I am sure you can find others, and get other recommendations, but I have used these guys a few times, and whilst they advertise they charge a small fee for updating them for you when required, I actually haven’t had to pay the two times I have had them updated (probably as I was a return customer). They did take three tries to get one right with the extra items I had done to the property, however they fixed it quickly and efficiently, so I would definitely recommend them. For around $600-$700 you can LEGALLY claim both capital works as well as all other fittings and fixtures correctly depreciated on the rules set by ATO on their life.
As an example, for a property I purchased in 2002, I could claim $3909 in the first full year and $2478 last FY.
For a property I bought in 2009, the first full year I claimed $4136 and last FY was $2700.
Neither of these properties were new when we bought them, and you could obviously guess with an estimator how much a new place would depreciate for. I suggest these are worthwhile getting.
And don’t forget to claim the depreciation schedule as well when you purchase it!
The property I have had for a number of years (14) and I am refinancing for the equity as collateral, the loan is not changing its just moving to the same bank as our PPOR that we are about to purchase, so that the higher LVR on that loan can occur without LMI.
I was exploring the CGT stuff, as if I were not liable for CGT on the transfer to my wife, then putting the property in both names is for sentimental reasons (and for satisfying the ATO its not JUST about tax), then if she were to pay the CGT in the future the difference would be a lot less the the stamp duty cost difference anyway. However if I have to pay CGT at my rate now vs her rate later, the transfer would not be worthwhile. My assumption was that the CGT event would only occur on a monetary sale, not a sentimental transfer of ownership (even though stamping tax still applies – death and taxes, I don’t know why I didn’t assume it before).
At least I have explored the option before acting, what prompted this thought about when the CGT event occurs was a recent article I read about shares where a guy transferred some part of his shares to his wife for a small tax saving, and then the ATO pursued him for CGT which he was not aware he needed to pay on the transfer as no money changed hands, meaning he made a horror mistake and ended up well out of pocket than if he had held then himself.

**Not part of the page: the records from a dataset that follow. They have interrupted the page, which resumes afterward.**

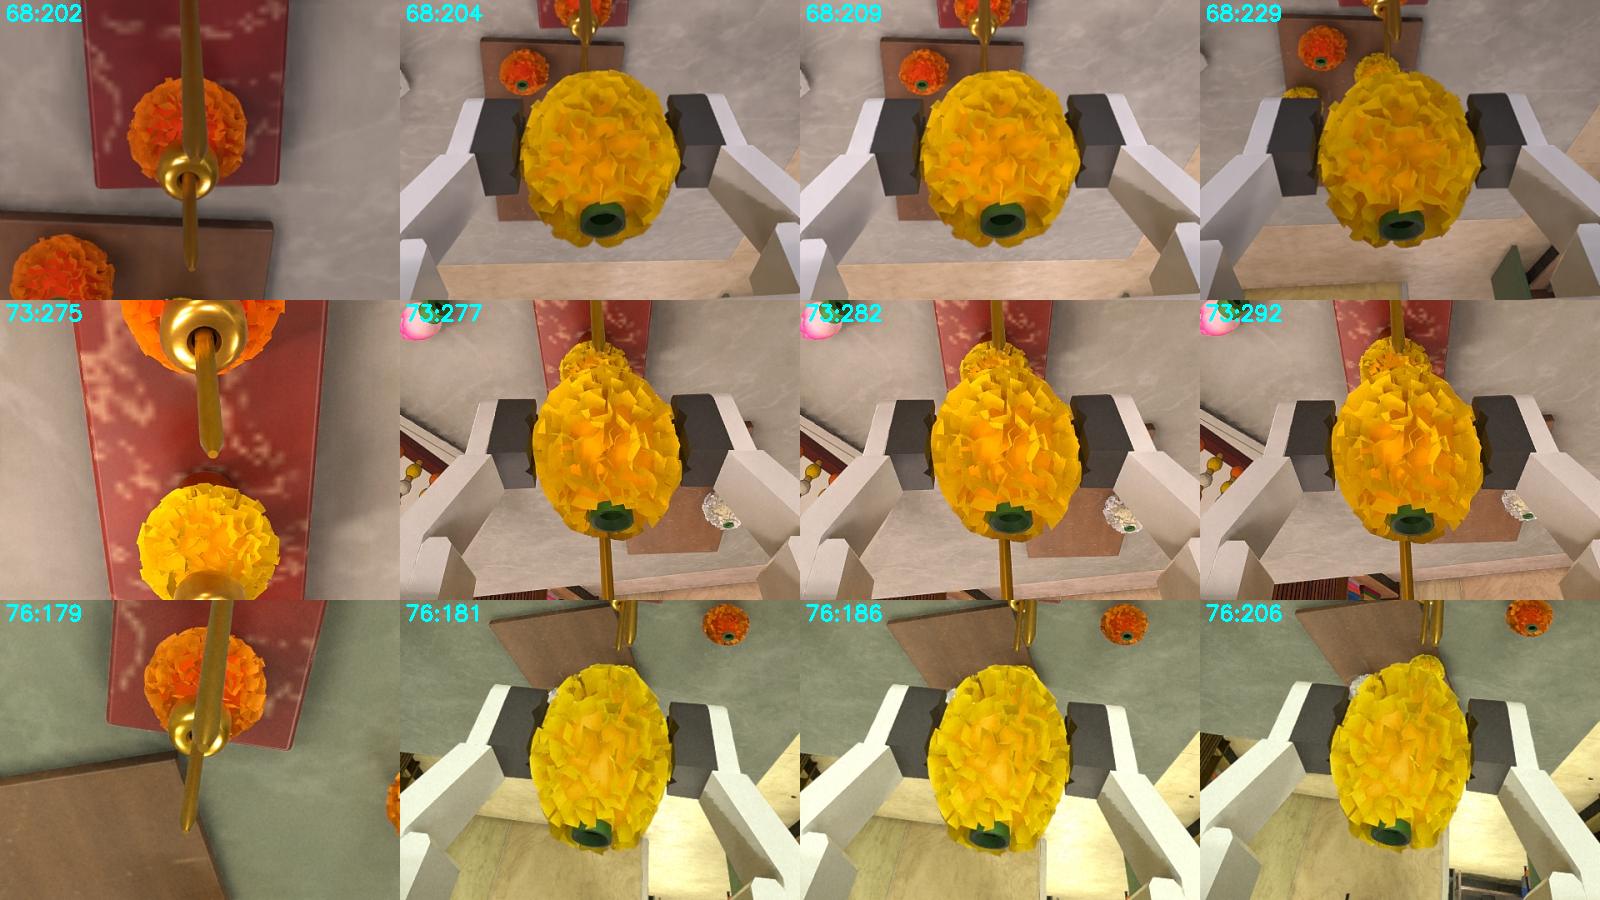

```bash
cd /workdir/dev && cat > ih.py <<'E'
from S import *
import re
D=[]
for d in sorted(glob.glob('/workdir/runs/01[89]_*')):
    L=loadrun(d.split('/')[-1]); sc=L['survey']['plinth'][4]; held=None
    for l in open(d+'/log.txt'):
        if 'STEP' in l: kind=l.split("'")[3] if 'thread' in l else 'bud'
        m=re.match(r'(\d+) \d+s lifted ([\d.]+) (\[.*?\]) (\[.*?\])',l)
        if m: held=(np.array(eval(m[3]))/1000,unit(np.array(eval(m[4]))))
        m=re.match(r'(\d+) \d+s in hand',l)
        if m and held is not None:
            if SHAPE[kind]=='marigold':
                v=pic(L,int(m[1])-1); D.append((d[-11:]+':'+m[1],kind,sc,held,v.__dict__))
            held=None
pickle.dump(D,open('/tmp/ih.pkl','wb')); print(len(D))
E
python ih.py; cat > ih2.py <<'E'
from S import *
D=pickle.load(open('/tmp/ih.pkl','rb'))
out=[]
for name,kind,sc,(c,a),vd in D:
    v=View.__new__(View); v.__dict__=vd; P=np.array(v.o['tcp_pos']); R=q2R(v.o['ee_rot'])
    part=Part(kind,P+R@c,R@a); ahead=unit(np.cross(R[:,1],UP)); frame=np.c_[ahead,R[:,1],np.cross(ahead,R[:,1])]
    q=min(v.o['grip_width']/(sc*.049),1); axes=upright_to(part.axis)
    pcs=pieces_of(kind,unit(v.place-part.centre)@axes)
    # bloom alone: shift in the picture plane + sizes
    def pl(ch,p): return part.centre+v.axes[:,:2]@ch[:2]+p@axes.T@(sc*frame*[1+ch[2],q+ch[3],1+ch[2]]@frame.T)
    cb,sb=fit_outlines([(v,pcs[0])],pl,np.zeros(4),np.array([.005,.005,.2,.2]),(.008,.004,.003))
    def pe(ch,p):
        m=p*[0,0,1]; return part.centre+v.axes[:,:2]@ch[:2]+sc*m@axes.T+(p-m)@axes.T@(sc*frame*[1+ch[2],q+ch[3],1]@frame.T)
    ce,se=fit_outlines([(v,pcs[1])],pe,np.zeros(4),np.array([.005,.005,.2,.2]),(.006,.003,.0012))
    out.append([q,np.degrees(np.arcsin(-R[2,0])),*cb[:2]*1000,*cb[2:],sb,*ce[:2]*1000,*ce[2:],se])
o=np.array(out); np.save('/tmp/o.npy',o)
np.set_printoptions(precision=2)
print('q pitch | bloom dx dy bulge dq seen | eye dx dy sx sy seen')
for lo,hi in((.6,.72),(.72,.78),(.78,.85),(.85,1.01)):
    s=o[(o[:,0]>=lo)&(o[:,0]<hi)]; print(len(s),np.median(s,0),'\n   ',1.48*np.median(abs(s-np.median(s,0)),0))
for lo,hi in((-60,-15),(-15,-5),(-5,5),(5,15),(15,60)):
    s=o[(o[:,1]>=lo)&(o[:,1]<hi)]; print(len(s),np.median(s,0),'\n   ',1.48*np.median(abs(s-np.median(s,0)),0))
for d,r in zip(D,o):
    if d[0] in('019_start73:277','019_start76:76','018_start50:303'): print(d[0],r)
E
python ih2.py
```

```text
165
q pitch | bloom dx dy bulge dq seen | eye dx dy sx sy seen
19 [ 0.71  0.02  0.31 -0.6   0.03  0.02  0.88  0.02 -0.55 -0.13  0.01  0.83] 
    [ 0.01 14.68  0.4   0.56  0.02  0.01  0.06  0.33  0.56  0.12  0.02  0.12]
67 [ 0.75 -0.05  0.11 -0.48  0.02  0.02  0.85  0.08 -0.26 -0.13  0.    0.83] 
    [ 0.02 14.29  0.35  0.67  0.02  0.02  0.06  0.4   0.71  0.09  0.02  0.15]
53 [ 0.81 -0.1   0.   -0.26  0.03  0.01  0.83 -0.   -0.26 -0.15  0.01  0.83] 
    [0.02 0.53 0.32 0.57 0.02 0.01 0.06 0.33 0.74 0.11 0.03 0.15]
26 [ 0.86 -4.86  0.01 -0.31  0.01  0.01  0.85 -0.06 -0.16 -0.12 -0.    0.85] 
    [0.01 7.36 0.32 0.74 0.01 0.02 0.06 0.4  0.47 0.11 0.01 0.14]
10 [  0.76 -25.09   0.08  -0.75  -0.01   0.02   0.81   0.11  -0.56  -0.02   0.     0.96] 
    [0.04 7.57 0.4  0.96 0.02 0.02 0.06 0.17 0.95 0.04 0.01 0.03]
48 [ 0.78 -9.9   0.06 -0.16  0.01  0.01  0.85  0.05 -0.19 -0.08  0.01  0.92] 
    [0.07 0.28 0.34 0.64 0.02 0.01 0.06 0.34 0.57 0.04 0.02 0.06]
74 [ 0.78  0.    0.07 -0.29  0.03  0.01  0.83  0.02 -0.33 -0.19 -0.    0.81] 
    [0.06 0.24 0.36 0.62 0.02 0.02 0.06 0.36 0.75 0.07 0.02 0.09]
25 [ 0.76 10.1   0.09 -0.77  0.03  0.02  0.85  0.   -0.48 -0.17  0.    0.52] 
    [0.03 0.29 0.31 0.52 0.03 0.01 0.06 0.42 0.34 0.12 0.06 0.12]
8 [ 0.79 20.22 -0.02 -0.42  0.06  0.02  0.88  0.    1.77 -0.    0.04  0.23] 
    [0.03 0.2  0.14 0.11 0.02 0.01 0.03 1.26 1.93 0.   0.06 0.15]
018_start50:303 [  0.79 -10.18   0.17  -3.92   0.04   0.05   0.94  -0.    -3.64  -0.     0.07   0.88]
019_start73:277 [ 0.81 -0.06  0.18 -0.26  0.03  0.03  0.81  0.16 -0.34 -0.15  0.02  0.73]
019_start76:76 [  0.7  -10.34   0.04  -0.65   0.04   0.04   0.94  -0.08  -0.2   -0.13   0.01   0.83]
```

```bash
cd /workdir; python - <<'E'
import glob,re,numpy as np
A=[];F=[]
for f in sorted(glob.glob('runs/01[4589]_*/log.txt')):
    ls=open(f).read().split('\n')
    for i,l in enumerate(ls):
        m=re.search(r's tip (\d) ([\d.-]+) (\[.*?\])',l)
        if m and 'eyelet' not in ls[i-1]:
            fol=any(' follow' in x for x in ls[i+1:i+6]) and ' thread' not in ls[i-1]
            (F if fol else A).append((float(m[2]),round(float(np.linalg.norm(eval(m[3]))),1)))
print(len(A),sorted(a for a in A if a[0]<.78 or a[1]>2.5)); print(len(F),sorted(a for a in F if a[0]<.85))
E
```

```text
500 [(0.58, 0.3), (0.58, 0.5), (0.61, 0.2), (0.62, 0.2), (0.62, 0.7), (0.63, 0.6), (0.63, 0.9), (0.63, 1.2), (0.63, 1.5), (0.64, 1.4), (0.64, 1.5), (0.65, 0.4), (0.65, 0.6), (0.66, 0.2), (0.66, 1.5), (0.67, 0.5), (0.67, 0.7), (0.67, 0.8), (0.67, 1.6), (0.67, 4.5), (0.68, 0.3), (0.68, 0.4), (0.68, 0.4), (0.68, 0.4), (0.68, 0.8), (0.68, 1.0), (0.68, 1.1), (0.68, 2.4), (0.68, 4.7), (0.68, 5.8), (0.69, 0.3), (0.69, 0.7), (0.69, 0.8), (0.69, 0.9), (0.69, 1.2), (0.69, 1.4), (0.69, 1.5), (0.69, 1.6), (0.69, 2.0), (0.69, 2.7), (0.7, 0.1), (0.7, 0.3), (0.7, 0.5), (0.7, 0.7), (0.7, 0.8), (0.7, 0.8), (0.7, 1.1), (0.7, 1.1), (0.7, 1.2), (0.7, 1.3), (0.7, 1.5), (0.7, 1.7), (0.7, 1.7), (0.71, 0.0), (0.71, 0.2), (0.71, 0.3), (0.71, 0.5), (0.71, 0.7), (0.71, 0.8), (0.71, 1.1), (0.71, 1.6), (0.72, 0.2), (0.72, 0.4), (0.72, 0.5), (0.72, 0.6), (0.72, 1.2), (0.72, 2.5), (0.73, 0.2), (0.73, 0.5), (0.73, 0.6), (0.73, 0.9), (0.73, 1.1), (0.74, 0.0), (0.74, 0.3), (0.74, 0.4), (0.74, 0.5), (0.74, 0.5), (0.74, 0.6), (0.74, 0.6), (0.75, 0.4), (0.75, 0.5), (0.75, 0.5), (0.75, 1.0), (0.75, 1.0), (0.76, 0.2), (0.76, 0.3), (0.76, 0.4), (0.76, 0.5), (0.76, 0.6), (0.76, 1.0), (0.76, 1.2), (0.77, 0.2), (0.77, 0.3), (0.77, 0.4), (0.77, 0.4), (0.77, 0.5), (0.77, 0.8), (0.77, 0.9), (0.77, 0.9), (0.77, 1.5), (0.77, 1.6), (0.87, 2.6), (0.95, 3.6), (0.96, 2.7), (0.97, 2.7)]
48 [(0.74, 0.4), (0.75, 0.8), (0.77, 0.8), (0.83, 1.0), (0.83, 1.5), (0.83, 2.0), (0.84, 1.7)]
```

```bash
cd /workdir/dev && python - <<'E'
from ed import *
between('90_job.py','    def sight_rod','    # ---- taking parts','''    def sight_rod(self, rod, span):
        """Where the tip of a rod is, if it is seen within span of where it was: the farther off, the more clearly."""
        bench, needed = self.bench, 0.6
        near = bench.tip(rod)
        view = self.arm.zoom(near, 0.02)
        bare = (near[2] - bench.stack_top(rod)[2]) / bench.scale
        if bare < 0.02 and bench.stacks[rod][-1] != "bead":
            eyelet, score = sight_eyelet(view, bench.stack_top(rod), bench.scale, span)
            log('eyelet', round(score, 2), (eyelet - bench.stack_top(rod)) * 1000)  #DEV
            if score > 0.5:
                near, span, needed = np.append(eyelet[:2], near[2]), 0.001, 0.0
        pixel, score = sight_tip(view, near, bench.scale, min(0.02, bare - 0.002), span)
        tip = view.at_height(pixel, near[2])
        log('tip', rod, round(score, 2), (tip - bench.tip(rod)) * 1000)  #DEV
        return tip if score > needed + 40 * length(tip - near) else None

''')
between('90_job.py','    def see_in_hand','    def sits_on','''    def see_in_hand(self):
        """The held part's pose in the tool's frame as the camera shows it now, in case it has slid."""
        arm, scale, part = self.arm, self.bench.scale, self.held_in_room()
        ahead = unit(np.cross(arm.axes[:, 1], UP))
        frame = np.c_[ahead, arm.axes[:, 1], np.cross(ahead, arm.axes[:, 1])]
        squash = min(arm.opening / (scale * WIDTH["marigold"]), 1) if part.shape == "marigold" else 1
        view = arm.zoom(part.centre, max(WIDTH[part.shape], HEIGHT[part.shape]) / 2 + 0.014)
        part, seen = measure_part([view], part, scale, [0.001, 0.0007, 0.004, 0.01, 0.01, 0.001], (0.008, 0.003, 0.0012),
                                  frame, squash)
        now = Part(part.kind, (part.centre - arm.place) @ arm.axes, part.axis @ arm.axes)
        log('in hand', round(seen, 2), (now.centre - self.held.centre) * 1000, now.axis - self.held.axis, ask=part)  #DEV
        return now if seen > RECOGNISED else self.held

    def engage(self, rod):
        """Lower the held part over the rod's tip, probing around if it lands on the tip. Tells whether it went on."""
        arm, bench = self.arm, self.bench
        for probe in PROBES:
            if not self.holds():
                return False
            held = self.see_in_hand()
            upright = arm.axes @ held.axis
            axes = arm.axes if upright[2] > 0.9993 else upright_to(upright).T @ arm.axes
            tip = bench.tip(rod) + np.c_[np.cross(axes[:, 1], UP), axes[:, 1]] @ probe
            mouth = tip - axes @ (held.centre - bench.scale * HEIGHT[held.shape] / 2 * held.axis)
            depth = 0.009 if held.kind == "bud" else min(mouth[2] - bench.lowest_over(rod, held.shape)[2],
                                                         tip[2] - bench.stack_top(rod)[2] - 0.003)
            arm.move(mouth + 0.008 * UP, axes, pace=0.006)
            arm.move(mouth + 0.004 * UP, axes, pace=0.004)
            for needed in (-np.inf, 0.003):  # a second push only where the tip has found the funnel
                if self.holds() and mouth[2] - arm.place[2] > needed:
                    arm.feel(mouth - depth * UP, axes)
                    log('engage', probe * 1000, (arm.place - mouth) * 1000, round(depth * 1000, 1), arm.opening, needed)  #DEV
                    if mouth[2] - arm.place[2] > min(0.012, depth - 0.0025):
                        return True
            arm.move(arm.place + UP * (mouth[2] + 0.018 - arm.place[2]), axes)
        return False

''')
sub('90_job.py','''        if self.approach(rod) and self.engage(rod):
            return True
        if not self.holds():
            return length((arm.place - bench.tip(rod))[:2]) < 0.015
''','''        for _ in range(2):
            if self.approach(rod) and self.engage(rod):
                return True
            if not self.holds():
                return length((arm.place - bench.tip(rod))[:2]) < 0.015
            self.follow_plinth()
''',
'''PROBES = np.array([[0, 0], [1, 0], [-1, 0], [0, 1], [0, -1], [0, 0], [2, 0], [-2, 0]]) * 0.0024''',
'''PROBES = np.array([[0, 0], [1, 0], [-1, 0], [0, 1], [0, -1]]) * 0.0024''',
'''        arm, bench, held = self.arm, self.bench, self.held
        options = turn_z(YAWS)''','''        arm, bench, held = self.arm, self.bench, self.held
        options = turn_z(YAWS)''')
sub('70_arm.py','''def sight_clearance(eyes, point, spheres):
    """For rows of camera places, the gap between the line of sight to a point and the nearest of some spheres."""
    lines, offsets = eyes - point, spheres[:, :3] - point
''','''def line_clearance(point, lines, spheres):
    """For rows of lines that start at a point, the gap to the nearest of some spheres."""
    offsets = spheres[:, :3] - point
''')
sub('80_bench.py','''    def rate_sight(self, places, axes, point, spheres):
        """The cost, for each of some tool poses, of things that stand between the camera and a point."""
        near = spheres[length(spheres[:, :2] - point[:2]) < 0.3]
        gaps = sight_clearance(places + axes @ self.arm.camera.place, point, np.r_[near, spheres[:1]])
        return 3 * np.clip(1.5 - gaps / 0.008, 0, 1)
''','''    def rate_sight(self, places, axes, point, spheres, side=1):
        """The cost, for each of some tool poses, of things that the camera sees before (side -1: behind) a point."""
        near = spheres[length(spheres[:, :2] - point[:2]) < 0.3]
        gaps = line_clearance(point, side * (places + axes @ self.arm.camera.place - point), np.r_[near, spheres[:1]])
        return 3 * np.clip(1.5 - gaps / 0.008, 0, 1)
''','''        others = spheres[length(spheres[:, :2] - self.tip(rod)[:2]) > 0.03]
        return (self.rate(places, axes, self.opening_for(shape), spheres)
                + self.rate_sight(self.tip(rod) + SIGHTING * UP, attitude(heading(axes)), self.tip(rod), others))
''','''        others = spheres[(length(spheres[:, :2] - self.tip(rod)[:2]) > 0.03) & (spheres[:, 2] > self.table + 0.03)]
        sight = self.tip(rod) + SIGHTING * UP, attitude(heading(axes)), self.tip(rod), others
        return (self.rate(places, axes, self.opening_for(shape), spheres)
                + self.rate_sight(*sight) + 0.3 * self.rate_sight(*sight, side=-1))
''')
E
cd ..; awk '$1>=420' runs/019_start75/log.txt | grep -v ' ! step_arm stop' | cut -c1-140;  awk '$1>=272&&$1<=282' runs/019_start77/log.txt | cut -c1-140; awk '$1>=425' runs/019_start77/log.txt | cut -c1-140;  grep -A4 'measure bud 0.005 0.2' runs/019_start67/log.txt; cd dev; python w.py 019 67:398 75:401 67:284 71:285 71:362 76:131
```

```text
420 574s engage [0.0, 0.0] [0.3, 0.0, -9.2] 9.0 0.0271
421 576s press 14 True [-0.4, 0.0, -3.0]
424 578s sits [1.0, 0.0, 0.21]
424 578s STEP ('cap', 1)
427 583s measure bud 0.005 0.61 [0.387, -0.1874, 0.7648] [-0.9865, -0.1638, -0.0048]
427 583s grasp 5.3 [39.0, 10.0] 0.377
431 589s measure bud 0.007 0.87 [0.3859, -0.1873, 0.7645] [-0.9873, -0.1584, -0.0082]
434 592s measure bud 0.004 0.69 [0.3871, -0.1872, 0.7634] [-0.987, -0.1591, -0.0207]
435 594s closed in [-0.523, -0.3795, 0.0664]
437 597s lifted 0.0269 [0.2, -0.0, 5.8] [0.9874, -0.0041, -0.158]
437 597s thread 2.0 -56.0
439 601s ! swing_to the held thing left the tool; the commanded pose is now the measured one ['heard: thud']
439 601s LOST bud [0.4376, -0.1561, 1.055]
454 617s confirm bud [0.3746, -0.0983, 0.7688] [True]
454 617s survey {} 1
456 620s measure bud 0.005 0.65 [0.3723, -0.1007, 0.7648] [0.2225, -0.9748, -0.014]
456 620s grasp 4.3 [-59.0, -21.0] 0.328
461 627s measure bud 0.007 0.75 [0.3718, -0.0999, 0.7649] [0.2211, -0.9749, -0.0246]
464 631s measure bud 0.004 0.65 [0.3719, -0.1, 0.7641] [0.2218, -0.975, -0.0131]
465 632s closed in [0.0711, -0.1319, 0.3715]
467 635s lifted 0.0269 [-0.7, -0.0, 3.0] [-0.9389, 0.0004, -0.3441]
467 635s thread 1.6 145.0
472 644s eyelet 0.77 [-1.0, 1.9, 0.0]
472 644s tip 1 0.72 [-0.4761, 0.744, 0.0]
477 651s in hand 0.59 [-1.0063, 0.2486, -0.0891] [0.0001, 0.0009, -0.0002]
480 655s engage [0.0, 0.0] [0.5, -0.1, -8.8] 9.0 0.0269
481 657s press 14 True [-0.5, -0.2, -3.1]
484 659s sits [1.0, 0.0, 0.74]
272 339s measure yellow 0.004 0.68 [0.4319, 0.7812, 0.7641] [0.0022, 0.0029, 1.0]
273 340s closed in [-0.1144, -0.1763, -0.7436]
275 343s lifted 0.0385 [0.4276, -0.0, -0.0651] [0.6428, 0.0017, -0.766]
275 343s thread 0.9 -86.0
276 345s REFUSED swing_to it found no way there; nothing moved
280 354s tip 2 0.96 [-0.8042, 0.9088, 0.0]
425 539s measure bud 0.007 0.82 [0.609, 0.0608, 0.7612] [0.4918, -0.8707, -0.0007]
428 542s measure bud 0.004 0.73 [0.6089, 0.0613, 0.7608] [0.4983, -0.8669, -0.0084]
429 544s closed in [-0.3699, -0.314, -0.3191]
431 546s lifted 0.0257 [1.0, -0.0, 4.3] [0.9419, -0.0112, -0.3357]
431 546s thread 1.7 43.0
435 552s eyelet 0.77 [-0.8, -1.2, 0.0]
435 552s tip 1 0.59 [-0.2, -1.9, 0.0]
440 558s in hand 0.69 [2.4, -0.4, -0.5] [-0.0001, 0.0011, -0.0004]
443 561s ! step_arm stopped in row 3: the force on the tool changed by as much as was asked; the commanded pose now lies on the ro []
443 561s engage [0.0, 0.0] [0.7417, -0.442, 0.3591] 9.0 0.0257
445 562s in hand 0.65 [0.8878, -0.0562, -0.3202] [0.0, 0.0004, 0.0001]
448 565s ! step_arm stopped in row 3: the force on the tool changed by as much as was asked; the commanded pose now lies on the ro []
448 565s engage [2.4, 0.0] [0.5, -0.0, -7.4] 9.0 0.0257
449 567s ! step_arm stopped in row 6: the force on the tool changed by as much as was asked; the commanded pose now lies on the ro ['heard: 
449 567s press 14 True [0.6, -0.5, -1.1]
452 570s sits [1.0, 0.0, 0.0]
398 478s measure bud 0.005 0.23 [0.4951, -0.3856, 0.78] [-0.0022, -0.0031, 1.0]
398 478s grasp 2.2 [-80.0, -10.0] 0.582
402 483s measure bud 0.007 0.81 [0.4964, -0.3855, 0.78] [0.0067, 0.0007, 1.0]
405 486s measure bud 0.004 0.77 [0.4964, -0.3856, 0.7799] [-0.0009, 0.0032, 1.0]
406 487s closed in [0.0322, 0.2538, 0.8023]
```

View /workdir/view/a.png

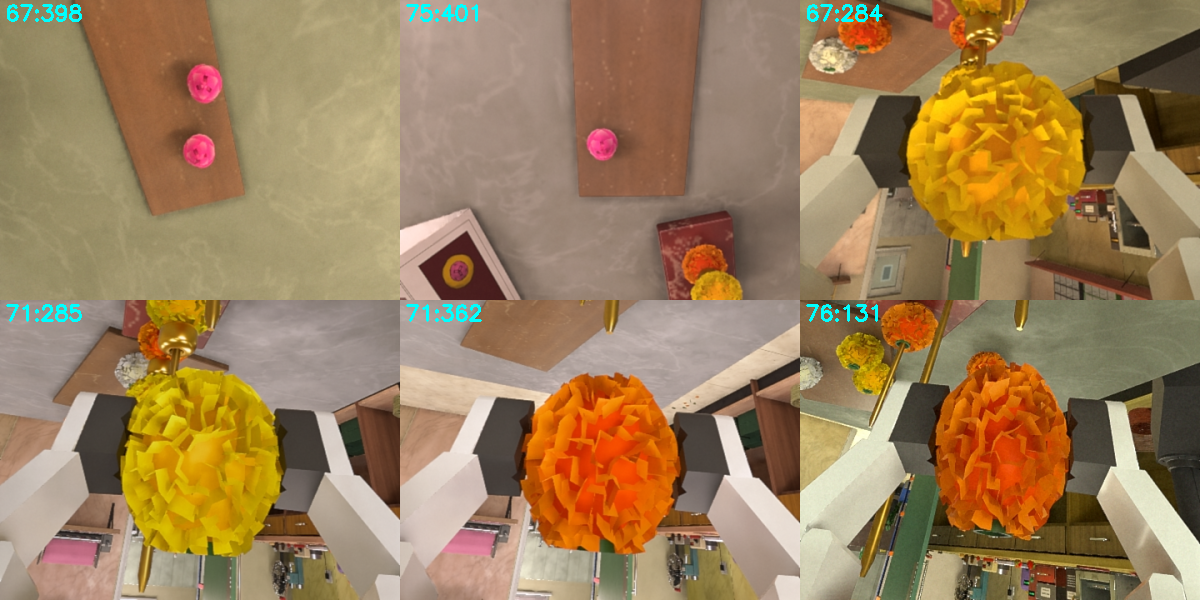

It’s a common mistake/misinformation provided by the lender that the security would need to be crossed.
Obviously something the banks don’t want us to know, and to be honest I don’t think many of them would even know how to structure it, as they initially wanted me to pay off an investment loan to get this new mortgage, and it took some effort to get what I wanted… I guess if the bankers you were dealing with were smart enough to know complex investment lending and tax benefits, they would probably own a bank rather than work for one. (Having a really bad experience with NAB at the moment and I will never use them again after this, it’s not the first time I have run into mistakes and troubles that cause delays that have almost delayed settlement, with home lending either).
Seems like a complex question only a good tax accountant who really knows the ropes can answer :(
Thanks for the help anyway.
So to clarify on the CGT, if I transferred 50% to her I would cope a CGT event, and then if we sold it in say 12 months time and it went down, she would get a capital loss??? Not exactly a great outcome, though in the current climate it could happen and would be my worst case scenario.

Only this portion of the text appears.